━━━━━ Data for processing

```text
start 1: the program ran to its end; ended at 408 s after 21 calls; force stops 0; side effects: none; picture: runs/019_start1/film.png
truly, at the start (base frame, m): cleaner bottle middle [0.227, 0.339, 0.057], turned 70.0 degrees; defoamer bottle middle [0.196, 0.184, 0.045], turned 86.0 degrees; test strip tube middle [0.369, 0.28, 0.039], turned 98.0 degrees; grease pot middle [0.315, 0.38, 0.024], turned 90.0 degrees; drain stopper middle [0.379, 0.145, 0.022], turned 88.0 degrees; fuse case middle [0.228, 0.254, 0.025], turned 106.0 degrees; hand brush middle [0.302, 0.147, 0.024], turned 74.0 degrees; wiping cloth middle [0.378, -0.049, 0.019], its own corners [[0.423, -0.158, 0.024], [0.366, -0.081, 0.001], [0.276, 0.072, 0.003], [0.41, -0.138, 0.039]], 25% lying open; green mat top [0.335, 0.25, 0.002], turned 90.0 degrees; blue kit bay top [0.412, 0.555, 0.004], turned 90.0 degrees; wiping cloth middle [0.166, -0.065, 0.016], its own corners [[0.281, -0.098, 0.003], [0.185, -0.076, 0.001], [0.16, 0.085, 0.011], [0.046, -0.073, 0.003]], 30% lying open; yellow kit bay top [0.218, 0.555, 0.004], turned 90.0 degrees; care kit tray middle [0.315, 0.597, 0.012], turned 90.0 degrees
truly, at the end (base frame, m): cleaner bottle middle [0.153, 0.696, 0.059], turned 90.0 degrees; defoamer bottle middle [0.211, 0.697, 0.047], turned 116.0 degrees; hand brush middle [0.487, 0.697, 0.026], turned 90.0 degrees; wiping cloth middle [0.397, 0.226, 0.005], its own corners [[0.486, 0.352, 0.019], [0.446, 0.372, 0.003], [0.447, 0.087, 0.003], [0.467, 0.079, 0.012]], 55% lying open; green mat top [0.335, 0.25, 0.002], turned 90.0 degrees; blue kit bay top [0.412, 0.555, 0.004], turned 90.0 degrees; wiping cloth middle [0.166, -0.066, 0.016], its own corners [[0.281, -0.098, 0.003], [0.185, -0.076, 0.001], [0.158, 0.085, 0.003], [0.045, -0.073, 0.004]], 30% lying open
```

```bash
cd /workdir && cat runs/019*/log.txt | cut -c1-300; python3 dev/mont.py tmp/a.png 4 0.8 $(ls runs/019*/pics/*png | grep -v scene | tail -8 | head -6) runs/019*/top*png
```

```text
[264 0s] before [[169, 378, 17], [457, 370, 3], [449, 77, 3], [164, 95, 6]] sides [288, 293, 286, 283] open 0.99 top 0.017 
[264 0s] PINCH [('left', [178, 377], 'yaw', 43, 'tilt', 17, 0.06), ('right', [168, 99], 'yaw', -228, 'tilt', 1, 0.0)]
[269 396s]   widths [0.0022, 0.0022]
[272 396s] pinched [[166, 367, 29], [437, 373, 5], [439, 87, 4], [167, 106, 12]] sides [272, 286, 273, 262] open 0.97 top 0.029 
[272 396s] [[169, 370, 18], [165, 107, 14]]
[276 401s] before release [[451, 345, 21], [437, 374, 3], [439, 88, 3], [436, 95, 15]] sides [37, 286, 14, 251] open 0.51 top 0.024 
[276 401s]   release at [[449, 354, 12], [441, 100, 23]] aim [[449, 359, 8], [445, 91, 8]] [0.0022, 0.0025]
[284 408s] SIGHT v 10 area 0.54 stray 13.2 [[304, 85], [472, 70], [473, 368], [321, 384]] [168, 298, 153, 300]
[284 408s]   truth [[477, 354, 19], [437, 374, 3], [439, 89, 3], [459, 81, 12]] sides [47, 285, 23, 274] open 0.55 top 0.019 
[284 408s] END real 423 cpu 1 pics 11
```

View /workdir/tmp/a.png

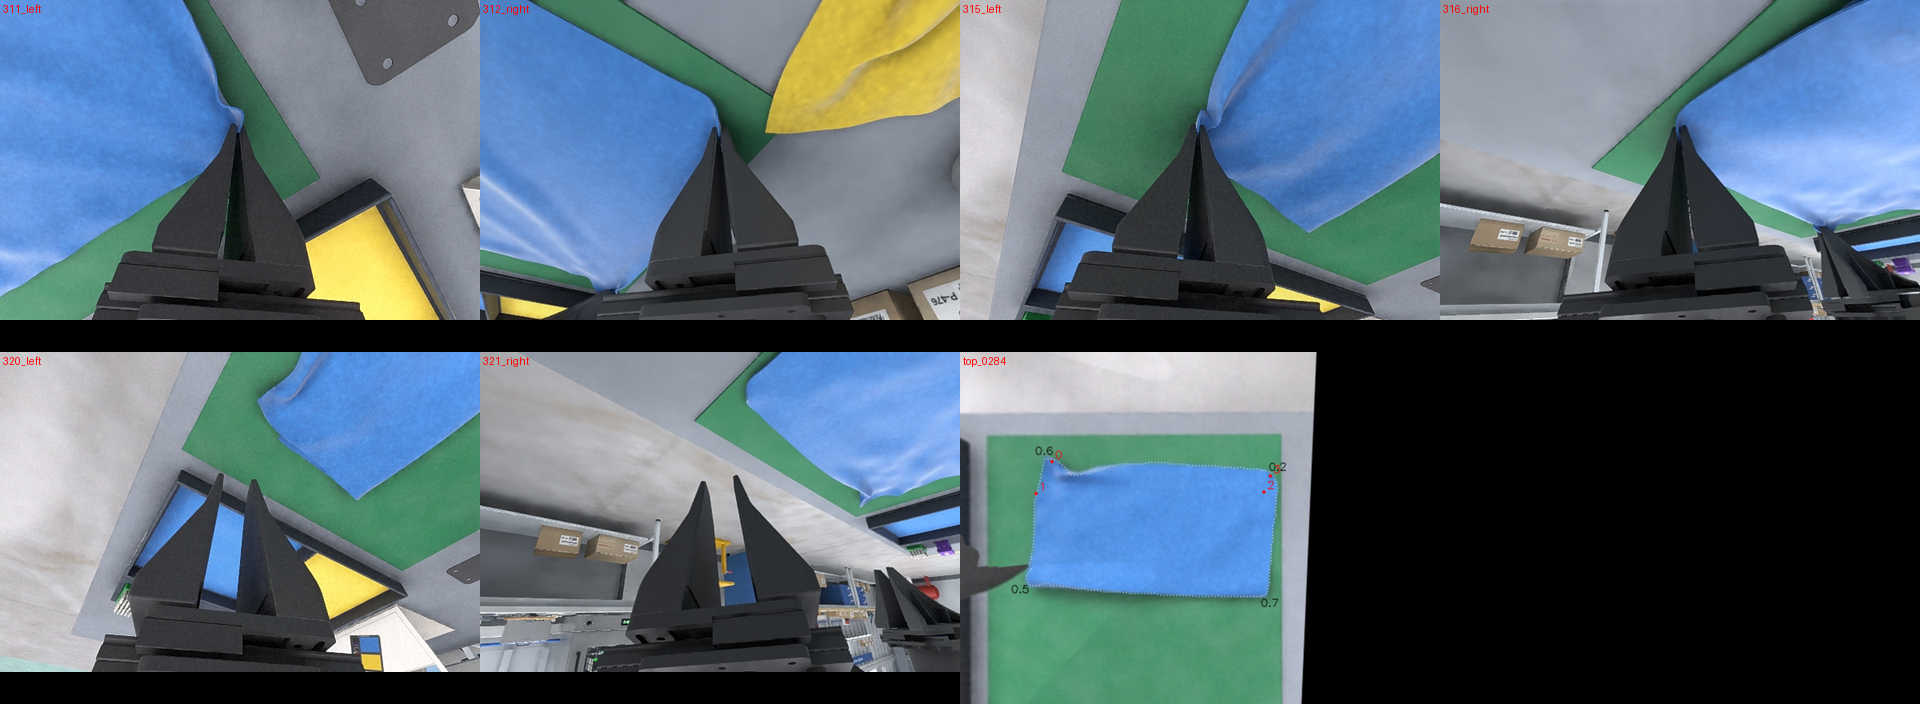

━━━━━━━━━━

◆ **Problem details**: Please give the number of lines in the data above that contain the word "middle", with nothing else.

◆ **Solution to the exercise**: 2